The Central Elgin Beach Patrol believes in promoting public awareness and aquatic safety. This page contains a brief outline and explanation of some processes that may occur while you are visiting the beach.
As well, the Beach Patrol has included some helpful safety tips to make your day at the beach more enjoyable.
Mishaps are a result of lack of safety knowledge.
The Central Elgin Beach Patrol recommends the following safety tips:
BEACH FLAG CODES
The Central Elgin Beach Patrol is ON DUTY whenever the flags are flying regardless of the flag colour, water or weather conditions.
conditions are good - safe to swim.
CAUTION conditions are poor - possible undertow, rip tides and/or lateral currents
Swimming is risky - swimmers should remain close to shore. (may also indicate the presence of higher than normal levels of bacteria - check with Beach Patrol)
DANGER conditions are poor - strong rip tides, undertows and lateral currents
Swimming is dangerous, swimmers are advised to swim at their own risk.
* conditions can refer to water or weather
As the water volume increases between the sandbars and the shore, the water flowing back into the lake from breaking waves forms a channel through the weakest part of a sandbar.
The current is weakest right near the shore, strongest at the “break-through” point, and quickly dissipates after passing the break into deeper water.
The strength of the rip currents varies depending on the cause. However, they can quickly move swimmers into dangerous situations.
The stronger the wind, the larger the surf and the greater the run-back, the stronger the rip current.
Even with this knowledge, swimmers may still find themselves in a dangerous situation. Therefore, it is best to swim on a guarded beach with a qualified, experienced Beach Patrol.
If at any time you find yourself caught in a rip current and are unable to free yourself, turn to face the shore, look in the direction of one of the Beach Patrol Lifeguard towers and wave your arms in the direction of the Beach Patrol Lifeguard. Stay calm and concentrate on keeping your head above the water.

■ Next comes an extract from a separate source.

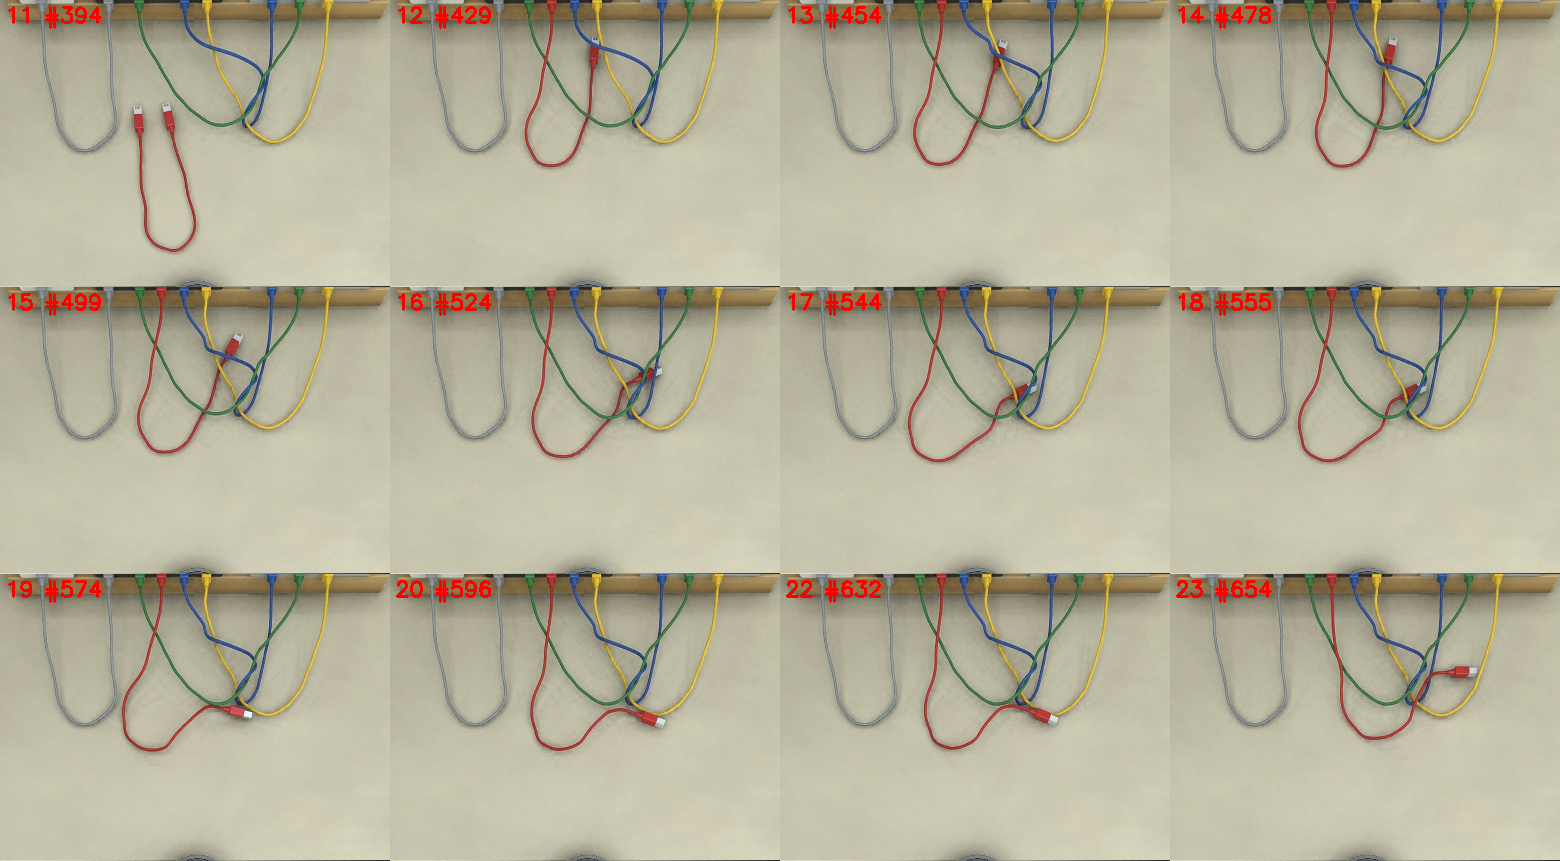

The Central Elgin Beach Patrol is highly trained in Rip Current Rescues and they employ specialized techniques to bring you safely back to the shore.
Lateral currents move in a direction parallel to the shore. The current moves in the same direction as the force created by the waves and wind conditions.
These lateral currents can be particularly strong in Port Stanley and can very quickly carry swimmers out of the immediate area into deeper and far more dangerous waters.
Lateral currents are also formed near rip tide currents as the water flows into the rip and then lakeward.
Lateral currents often resemble the effects of a shallow fast moving river.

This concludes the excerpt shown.